What is dbt and why is it so powerful?
dbt or Data Build Tool is a powerful resource designed to allow users to transform data within their data warehouse using SQL. dbt empowers Data teams to leverage software engineering products for transforming data.
Where does dbt fit in?
In a traditional data team, a Data Engineer would be responsible for the Extract, Transform & Load processes, commonly referred to as ETL. This process would prepare the data that for the rest of the team to utilise. A Data Analyst would then be able to interrogate the data, and work with the various teams within the business to understand what questions needed to be answered. The Engineer would then likely be required to begin the ETL process again in order to reshape the data to business requirement - this could be a time consuming and costly process.
With the advent of Cloud-Based Data Warehouses (essentially combining powerful super computers with databases), the Transformation process can now be completed within the warehouse. This then allows the Engineer to focus on the Extract and Load elements of the process, and a relatively new role of the Data Analytics Engineer to focus on the Transformation aspect of the data preparation. The Cloud-Based Warehouse is flexible, as the scale can increase according to requirement, and the super-computer can be enhanced to become more powerful.
dbt & Transformation
dbt is a tool that sits across the Transformation part of the modern data stack:

dbt models are built using SQL select statements inside of dbt projects - each representing a modular piece of logic that takes the raw data and build it into the final transformed data required. No complex languages are required as dbt automatically generates DDL (Data Definition Language) once the dbt model is committed.
Teams can collaborate
Within dbt, teams can connect to the data source, create a new 'branch,' through which to build, test and document changes ahead of impacting the existing production line. These separate branches allow developers to work on the same code base without impacting production.

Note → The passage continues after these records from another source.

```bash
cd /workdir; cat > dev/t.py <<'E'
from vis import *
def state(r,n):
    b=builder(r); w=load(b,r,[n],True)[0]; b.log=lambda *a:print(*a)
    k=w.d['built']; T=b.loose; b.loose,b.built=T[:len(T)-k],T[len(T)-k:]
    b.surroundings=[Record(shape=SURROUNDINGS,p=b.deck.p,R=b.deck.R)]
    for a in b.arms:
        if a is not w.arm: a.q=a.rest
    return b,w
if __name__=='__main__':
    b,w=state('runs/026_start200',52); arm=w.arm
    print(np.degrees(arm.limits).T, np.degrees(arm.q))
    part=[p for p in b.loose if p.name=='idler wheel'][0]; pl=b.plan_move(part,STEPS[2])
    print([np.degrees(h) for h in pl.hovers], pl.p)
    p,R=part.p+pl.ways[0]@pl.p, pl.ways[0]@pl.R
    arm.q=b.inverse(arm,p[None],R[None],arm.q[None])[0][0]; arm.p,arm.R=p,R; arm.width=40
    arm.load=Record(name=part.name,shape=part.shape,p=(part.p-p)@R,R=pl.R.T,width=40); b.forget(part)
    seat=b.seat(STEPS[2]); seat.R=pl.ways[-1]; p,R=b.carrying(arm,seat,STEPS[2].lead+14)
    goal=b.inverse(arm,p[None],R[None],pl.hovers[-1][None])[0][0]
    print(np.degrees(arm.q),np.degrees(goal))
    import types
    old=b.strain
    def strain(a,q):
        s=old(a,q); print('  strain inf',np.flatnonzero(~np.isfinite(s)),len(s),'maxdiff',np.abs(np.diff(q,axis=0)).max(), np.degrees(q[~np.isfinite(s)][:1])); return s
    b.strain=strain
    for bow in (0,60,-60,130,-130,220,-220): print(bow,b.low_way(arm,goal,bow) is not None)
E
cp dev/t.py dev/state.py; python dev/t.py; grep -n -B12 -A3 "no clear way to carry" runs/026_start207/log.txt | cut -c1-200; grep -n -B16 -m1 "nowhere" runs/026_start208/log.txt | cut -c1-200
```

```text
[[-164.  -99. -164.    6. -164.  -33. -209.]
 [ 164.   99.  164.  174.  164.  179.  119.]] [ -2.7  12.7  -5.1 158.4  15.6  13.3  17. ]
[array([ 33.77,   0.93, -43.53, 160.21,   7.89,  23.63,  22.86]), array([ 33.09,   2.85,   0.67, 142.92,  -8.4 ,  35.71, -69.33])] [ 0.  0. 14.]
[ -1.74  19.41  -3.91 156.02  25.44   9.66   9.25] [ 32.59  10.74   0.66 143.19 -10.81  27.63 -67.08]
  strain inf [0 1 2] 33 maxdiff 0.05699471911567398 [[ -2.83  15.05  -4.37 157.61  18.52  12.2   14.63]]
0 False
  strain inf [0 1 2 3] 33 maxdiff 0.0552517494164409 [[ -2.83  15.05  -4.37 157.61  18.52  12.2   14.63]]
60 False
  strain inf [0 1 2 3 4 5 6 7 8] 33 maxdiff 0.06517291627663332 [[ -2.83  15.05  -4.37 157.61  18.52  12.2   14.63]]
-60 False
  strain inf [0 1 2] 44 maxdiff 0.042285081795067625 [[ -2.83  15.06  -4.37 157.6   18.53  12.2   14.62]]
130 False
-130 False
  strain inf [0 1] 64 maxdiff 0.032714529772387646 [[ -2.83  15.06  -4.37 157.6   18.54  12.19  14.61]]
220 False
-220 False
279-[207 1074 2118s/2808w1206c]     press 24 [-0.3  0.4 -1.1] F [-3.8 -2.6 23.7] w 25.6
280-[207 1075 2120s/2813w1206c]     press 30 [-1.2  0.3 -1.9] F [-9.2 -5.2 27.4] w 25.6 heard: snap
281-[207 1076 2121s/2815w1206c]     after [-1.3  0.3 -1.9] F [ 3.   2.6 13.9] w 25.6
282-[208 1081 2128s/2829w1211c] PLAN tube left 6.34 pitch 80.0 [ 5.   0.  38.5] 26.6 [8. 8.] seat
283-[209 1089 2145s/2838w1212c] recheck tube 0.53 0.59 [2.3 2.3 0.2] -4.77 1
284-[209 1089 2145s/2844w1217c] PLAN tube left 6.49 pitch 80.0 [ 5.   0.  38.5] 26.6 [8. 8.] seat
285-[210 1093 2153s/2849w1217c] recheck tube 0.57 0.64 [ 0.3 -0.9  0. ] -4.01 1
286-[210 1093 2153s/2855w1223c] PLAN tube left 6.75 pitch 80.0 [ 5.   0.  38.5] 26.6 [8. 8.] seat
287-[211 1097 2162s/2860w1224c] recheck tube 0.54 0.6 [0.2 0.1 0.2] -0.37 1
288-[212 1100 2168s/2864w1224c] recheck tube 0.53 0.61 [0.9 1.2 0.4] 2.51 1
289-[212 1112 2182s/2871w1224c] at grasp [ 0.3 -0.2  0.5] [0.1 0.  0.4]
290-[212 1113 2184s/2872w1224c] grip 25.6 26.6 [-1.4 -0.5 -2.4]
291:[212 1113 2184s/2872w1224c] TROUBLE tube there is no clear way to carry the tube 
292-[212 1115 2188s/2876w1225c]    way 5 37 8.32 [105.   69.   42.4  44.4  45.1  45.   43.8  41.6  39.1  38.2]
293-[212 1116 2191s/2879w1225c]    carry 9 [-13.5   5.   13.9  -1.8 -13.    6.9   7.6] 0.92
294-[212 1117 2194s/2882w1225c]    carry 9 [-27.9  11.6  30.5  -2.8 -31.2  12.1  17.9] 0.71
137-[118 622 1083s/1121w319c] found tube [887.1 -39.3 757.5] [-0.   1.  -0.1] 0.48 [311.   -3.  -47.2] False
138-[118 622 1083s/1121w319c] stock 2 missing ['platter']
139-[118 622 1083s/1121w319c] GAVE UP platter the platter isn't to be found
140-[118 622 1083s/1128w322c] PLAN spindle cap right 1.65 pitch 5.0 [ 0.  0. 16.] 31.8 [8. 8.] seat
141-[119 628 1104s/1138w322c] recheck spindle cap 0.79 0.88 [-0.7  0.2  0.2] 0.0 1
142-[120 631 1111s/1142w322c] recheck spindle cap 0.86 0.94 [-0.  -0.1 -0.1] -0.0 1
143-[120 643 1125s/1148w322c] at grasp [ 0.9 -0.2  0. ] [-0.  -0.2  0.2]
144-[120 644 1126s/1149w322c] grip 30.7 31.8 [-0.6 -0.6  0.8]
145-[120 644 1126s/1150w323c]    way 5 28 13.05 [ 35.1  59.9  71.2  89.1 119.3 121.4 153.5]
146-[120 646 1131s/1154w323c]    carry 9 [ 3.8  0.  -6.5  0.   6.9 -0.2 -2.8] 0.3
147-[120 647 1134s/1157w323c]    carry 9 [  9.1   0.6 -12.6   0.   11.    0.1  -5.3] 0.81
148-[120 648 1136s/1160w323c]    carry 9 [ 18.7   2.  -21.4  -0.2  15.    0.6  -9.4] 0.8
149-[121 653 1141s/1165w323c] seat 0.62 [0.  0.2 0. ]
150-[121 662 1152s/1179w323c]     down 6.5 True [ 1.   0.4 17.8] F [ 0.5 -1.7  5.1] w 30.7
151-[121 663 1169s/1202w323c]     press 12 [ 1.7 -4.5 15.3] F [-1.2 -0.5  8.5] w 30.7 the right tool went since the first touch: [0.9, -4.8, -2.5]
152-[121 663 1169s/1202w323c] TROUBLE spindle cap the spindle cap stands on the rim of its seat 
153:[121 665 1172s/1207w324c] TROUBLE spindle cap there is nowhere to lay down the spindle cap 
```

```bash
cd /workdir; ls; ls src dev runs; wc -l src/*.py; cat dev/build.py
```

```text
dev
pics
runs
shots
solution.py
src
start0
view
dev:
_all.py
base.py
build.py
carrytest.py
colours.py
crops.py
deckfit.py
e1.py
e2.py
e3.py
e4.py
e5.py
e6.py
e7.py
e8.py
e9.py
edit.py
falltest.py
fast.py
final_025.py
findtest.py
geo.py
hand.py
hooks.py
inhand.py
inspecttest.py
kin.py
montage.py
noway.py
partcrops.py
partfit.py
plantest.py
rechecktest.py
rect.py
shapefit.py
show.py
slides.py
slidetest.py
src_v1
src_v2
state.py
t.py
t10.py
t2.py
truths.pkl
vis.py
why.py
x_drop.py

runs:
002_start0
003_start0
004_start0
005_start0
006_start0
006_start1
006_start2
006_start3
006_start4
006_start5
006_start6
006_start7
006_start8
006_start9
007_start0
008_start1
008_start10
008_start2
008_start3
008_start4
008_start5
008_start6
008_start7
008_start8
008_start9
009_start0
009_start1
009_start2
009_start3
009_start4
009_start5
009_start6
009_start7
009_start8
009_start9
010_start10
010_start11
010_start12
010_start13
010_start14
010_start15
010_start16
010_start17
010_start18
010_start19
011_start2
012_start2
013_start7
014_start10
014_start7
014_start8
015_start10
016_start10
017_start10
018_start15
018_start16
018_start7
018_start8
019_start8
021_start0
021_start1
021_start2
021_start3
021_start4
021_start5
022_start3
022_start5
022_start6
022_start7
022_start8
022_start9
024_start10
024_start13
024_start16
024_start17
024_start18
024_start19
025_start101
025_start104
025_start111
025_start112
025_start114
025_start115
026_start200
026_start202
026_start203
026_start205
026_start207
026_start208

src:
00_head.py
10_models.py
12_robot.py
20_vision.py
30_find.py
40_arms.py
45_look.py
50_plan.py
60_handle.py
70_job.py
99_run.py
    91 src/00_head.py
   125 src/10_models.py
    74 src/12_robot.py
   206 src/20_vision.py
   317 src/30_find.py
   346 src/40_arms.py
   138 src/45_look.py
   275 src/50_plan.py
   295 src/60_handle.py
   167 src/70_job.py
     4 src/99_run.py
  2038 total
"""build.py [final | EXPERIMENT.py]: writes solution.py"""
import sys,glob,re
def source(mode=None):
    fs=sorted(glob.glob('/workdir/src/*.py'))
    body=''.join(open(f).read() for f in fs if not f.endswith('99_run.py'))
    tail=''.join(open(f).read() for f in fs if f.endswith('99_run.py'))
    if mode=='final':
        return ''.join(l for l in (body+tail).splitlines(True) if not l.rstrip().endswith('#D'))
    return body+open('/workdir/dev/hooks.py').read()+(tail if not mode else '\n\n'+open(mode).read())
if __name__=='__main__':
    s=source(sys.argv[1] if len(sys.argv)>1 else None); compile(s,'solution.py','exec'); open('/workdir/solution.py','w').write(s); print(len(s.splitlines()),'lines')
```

dbt breaks down changes into modular pieces of logic
dbt enables teams to break down tasks into individual parts that can be tested, documented, and then joined together to complete a larger function. These smaller models can be used to break down complex changes into smaller component parts that are easier to understand and troubleshoot. These models are then also available to be reused across other transformations.
Connect to GitHub and create full documentation throughout
Once your models are built as required, dbt allows you to 'commit and sync' models to send a snapshot of the changes to GitHub, where the code denoting the changes made are stored. Within dbt, documentation can also be automatically generated using the dbt docs generate function. dbt also provides a DAG (Directed Acyclic Graph) to visualise the relationships and flow from data source (coloured green) through models (coloured blue) and dependencies.

Used correctly, dbt is a powerful tool in the data transformation process.